I am one of 200 volunteers who appeared in the winning Springfield Vermont video. After we won, our local Chamber of Commerce turned its back on us. They excluded us from the premiere, giving our seats to the elite in town instead. And not even a thanks or mention of us in the public ceremony outside the theater. Read more about it and check out some of the sights and sounds of premiere day at our new website:
http://vtvid.110mb.com

About this Website

This non-profit website was created by and being maintained by Edwin Fransen of North Springfield, Vt. The main reasons for creating it are:

1. To give some proper credit to the video volunteers mentioned above who seemed to be forgotten by the media and community leaders once our video entry was submitted and voting begun.

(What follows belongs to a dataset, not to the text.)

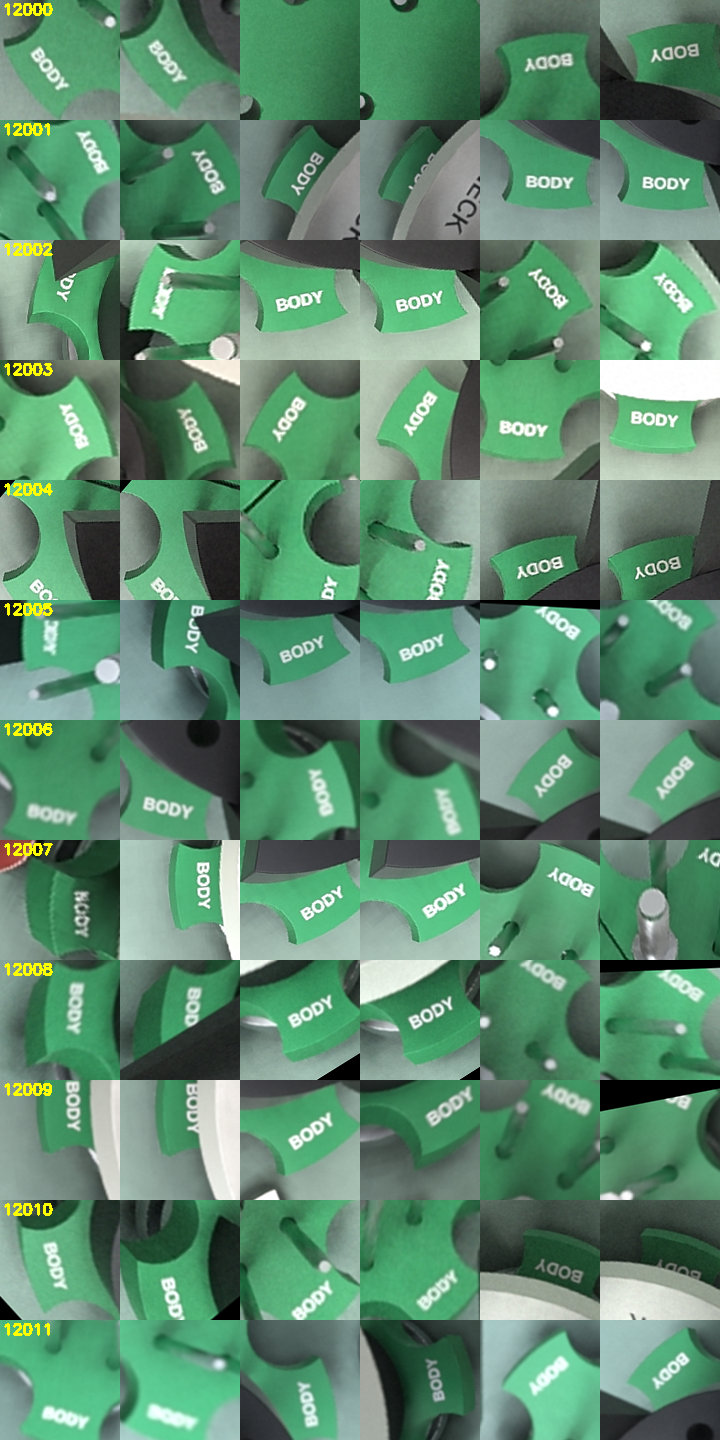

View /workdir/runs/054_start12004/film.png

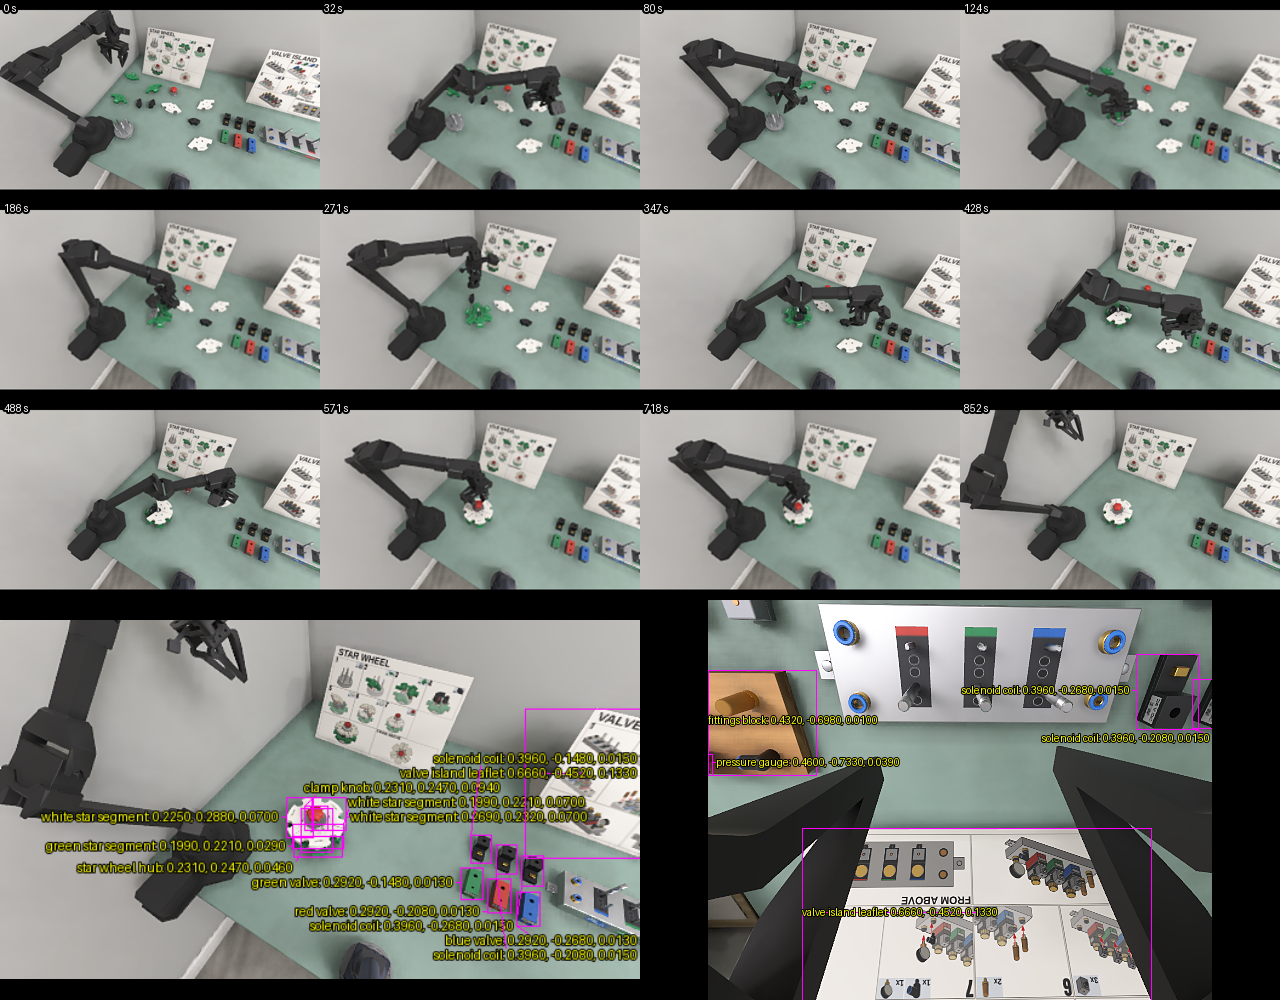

2. To serve as a one-stop link to all the photos, video, audio and many written materials currently on the internet related to the filming of our video, the winning of the contest and finally our big event, world premiere day of The Simpsons Movie on July 21, 2007. In time, as these files begin to be withdrawn from the internet, we hope to get permission to actually host copies here and preserve them as part of the town’s history.

3. To be a source of information on the Town of Springfield, Vt. for tourists and anyone possibly interested in moving here. The Springfield Regional Chamber of Commerce already has this base covered on their website but I hope to offer additional information and links not found on their site. This will be in a separate non-Simpsons section of the website.

I will also include some Simpsons cartoon character content not related to Springfield, Vt. Images I may come across on the internet particularly amusing, interesting or different. But since there are already over 100 websites on the internet about the Simpsons run by devoted fans, I don’t feel any need to spend a lot of time building one more large online collection of Simpsons images and humor.